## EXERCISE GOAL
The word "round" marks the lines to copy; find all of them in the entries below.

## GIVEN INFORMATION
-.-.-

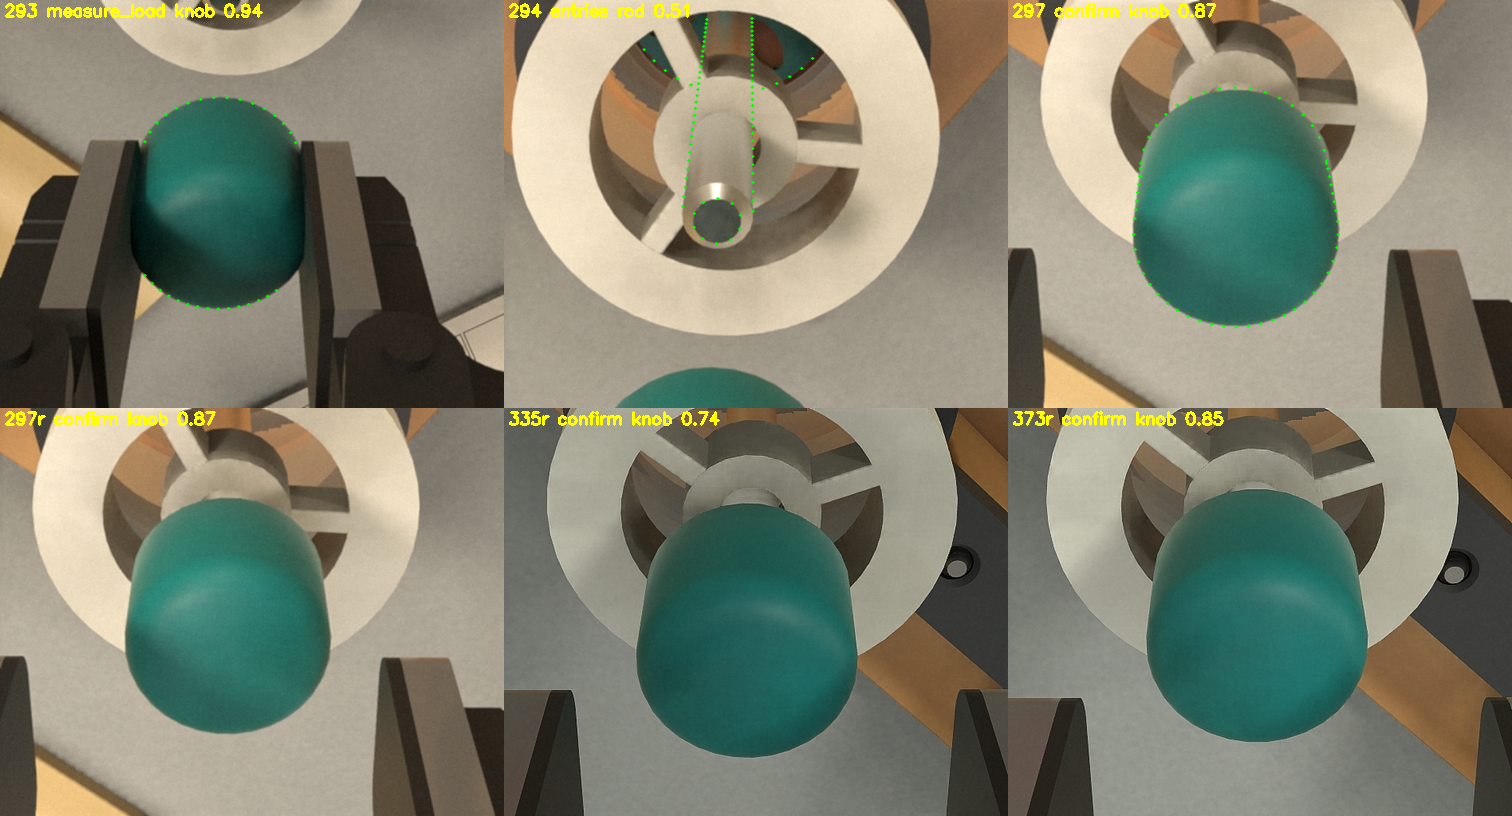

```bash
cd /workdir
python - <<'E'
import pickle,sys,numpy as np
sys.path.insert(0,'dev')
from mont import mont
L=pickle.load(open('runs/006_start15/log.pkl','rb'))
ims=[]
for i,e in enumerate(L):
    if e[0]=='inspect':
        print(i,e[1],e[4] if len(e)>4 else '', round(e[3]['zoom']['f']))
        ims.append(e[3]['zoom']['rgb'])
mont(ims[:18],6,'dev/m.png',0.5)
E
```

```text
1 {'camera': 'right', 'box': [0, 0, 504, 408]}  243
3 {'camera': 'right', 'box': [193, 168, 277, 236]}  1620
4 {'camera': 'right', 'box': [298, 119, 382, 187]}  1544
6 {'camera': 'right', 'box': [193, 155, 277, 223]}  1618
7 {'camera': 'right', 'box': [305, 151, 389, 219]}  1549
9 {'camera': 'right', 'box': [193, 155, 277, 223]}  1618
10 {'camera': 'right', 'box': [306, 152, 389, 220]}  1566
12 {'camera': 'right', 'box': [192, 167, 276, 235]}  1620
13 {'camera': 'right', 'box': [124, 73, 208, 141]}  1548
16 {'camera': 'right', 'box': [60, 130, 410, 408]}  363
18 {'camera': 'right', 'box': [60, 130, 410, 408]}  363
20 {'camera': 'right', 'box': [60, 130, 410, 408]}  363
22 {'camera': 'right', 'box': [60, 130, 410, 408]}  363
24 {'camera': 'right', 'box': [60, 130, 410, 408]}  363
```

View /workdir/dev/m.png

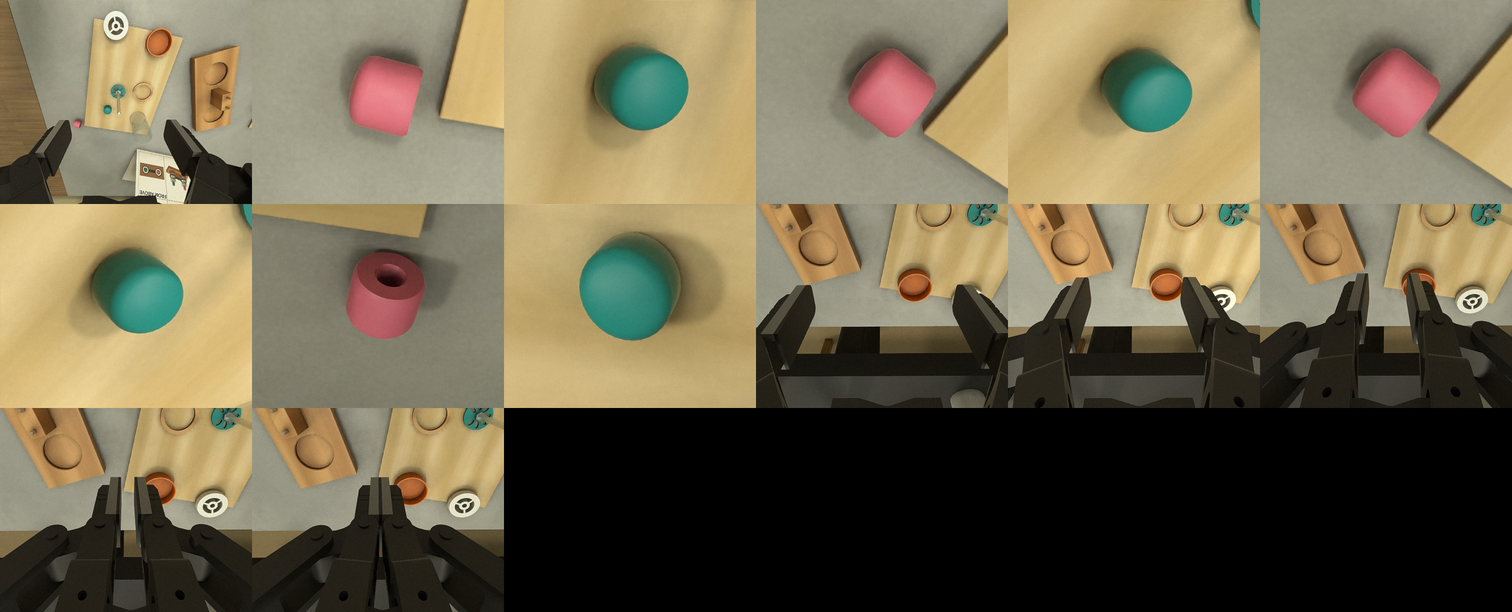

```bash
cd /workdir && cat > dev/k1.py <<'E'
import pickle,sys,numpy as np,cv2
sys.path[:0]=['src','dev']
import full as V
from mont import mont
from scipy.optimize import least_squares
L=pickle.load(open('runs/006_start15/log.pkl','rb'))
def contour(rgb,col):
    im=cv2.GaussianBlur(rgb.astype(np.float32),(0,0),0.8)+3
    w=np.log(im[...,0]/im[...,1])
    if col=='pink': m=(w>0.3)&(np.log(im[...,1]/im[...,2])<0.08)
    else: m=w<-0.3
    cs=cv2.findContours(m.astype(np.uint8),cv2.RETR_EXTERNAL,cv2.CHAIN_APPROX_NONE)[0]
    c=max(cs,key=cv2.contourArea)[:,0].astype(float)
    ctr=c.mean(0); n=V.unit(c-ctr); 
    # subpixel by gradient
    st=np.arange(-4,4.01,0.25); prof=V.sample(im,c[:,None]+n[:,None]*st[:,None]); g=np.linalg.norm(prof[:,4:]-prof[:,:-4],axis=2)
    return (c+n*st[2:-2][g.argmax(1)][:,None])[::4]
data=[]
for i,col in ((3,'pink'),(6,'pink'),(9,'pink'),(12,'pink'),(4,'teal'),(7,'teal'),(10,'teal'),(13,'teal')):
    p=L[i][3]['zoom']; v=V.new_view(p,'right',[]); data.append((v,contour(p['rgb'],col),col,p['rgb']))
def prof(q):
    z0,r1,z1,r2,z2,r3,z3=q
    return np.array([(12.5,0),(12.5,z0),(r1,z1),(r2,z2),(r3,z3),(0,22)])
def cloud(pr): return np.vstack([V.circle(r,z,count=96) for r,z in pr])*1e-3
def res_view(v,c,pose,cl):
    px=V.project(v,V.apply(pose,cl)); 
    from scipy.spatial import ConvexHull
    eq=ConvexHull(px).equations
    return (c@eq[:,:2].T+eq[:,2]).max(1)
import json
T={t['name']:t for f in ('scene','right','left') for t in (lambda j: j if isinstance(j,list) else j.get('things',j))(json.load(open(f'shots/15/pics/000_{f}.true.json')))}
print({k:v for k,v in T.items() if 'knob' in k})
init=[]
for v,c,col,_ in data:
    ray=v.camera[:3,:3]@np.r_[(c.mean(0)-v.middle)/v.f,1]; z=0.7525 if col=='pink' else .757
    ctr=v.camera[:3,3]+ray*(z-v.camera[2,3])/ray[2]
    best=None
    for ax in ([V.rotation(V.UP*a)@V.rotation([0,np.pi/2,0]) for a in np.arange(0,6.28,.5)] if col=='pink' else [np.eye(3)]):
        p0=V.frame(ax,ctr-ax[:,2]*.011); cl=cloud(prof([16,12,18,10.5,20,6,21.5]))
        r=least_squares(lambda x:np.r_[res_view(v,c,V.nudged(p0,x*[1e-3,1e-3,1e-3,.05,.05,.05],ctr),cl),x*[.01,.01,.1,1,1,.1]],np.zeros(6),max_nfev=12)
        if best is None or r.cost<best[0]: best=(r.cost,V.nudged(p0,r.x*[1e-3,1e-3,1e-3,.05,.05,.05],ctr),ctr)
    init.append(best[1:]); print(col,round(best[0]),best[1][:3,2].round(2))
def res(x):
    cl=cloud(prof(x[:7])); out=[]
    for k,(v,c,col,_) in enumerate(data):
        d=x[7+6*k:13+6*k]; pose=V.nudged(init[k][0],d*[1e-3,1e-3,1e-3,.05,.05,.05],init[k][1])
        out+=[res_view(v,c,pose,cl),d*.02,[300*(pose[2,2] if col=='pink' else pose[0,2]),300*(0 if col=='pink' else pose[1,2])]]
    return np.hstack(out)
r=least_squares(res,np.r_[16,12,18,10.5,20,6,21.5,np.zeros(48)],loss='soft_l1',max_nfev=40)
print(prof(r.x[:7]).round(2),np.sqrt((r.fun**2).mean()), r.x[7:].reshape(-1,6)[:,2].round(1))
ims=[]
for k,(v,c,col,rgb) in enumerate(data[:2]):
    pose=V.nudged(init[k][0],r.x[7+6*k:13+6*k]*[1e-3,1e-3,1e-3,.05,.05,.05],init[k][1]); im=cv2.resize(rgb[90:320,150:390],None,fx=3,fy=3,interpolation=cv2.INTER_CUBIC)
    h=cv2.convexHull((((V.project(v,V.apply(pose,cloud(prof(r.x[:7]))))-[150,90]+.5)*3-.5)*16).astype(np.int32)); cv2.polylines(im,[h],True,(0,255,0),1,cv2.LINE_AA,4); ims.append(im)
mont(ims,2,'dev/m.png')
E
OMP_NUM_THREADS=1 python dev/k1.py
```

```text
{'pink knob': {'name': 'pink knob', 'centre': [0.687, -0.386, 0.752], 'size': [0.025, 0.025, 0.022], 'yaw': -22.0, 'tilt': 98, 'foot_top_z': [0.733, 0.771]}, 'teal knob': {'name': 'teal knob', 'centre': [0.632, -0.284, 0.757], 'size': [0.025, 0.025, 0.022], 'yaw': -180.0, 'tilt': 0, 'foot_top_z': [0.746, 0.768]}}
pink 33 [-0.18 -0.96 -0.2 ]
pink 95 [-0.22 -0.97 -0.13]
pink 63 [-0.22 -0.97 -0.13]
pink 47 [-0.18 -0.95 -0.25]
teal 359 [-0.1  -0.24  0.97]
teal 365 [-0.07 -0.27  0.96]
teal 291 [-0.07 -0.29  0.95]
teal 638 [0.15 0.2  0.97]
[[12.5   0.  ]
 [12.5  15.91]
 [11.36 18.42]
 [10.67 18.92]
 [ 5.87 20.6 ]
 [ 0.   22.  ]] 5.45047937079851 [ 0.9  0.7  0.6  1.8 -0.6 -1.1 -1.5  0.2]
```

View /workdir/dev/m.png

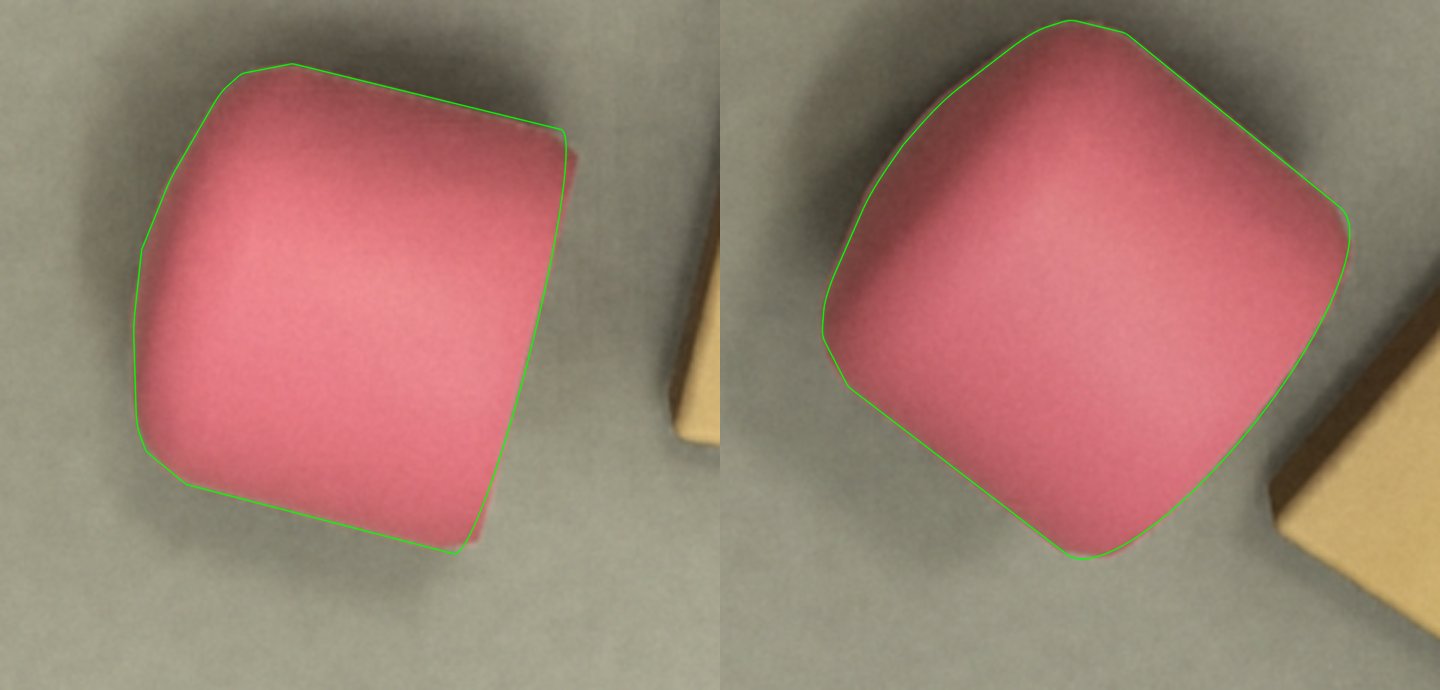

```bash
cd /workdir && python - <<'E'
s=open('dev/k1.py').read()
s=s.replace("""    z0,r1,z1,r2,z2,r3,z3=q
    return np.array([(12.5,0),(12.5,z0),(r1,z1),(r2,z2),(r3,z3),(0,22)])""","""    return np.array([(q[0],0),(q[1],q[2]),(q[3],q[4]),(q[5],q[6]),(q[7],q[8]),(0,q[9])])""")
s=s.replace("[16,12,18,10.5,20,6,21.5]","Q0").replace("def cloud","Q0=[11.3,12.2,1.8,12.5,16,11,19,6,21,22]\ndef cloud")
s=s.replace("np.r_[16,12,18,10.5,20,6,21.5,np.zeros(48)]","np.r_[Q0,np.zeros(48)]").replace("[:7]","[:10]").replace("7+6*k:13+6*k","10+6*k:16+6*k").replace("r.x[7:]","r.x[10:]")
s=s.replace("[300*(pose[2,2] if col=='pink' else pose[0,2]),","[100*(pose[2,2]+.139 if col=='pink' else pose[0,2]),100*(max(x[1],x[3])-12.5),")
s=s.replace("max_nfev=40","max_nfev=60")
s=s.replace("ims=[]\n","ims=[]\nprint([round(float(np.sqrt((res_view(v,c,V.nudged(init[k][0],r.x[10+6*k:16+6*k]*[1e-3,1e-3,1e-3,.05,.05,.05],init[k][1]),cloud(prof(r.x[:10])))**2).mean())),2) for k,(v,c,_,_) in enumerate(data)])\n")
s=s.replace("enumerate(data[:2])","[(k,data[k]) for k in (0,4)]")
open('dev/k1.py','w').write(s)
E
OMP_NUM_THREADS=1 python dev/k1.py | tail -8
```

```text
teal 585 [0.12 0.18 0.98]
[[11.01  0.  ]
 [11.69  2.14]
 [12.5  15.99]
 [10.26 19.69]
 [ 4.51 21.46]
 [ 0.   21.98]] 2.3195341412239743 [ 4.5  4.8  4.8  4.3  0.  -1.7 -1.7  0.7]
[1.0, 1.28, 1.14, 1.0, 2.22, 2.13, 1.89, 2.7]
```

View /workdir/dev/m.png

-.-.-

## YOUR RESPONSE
        print(i,e[1],e[4] if len(e)>4 else '', round(e[3]['zoom']['f']))
    init.append(best[1:]); print(col,round(best[0]),best[1][:3,2].round(2))
print(prof(r.x[:7]).round(2),np.sqrt((r.fun**2).mean()), r.x[7:].reshape(-1,6)[:,2].round(1))
s=s.replace("ims=[]\n","ims=[]\nprint([round(float(np.sqrt((res_view(v,c,V.nudged(init[k][0],r.x[10+6*k:16+6*k]*[1e-3,1e-3,1e-3,.05,.05,.05],init[k][1]),cloud(prof(r.x[:10])))**2).mean())),2) for k,(v,c,_,_) in enumerate(data)])\n")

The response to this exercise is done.